As a propaganda exercise designed to show that the Iraqi government was restoring peace, it never quite worked. The majority of the returnees said they were returning to Baghdad, not because it was safer, but because they had run out of money in Syria or their visas had expired.
There has been no mass return of the two million Iraqis who fled to Syria and Jordan or a further 2.4 million refugees who left their homes within Iraq. The latest figures from the UN High Commission for Refugees show that, on the contrary, the number of people entering Syria from Iraq was 1,200 a day in late January "while an average of 700 are going back to Iraq from Syria."
The reasons people are not going back, despite new stringent visa regulations in Syria, are that they know Baghdad is very dangerous, the chances of making a living are small and there is a continuing lack of electricity and water.
The case of Mohammed Salman al-Dlaimi, who used to distribute food rations in the Sunni enclave of al-Khudat in west Baghdad, explains why so many left and are dubious about coming back. He lived in his father's large house with his three brothers, making just enough money to survive, until he was arrested by the National Guard in 2007.
"They accused me of being a member of al-Qa'ida," he said, "and tortured me because I'm a Sunni. Everybody knows I am just a small businessman."
Released after three months, he fled to Syria, saying to friends: "I plan to move to Tartous [on the coast] and start a business on a small scale importing cars."

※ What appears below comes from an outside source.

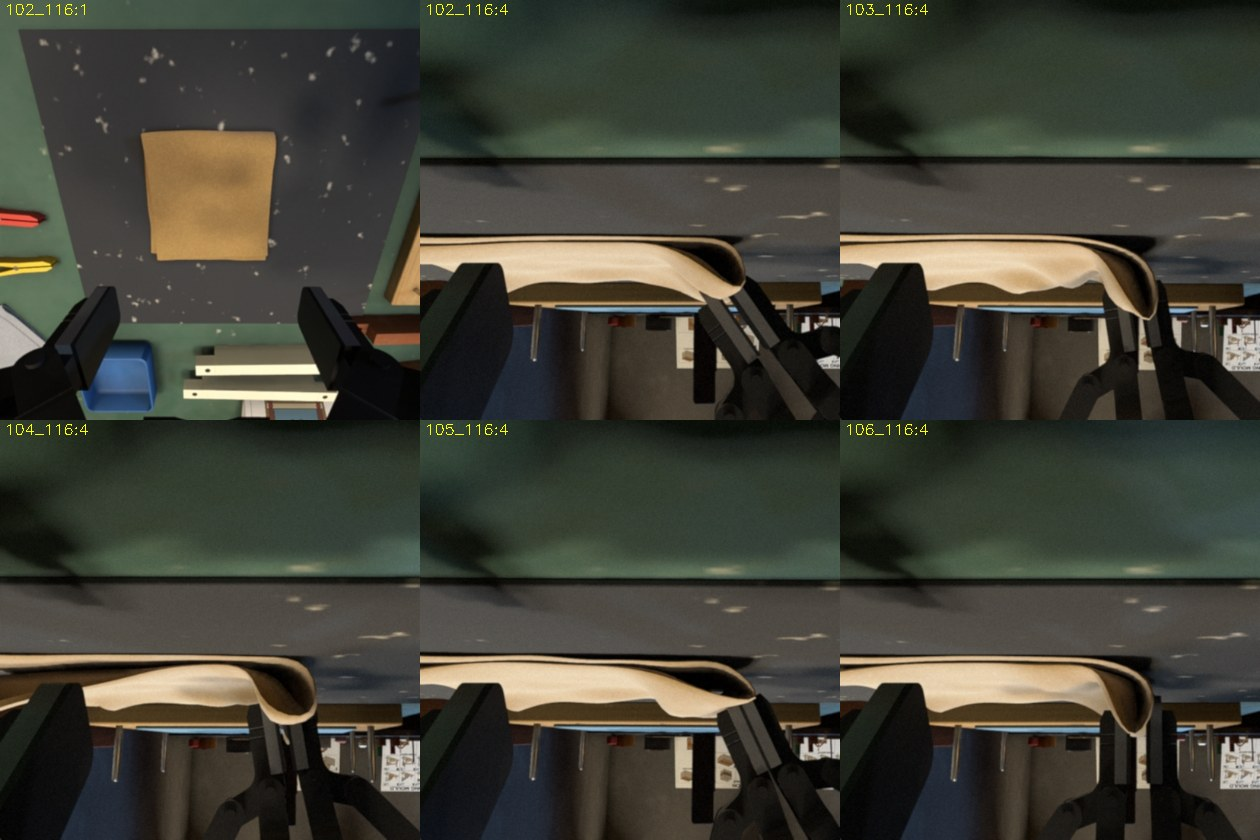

But, like many other Iraqi refugees, he discovered that Syrians would not let them become business competitors. He returned to Baghdad in December and stayed in his family's house, but on the night of 20 January, neighbors heard women screaming and, in the morning, they learned he had been arrested again by the National Guard.
Not all returnees suffer disaster. Marwan Omar is a 35-year-old Sunni doctor who used to work at Yarmouk hospital in west Baghdad. In 2006, the hospital came under the control of Mehdi Army Shia militia and his father was worried that his name would identify him as a Sunni and they would kill him. His father was also intimidated out of his job in the railway station by Shia militiamen.
The family moved to Syria but Dr Omar found he was not allowed to work in Syrian hospitals and they could not get their visas renewed. Back in Baghdad Dr Omar has found work in a private clinic, within a Sunni enclave he never leaves.
Baghdad is safer than it was in 2006 and early 2007 during those days of the mass slaughter, when Shia and Sunni were automatically killed if they fell into the hands of the other community. But it is still very dangerous for returning refugees, particularly if their houses have been taken over.
Sometimes the threat against returnees is very specific. The Al-Mussawi family had unwisely put up a black flag announcing that their father, a restaurant owner in Saadoun Street, had been martyred by Saddam Hussein in the early 1980s for being a member of the Shia Dawa party. They did that four years ago but the act advertised their sympathies.
The morning after they returned from Syria, they found a threatening letter enclosing two Kalashnikov bullets outside their door. "The problem is," said one Shia woman, "that Sunni and Shia in Baghdad just don't feel safe with each other any more."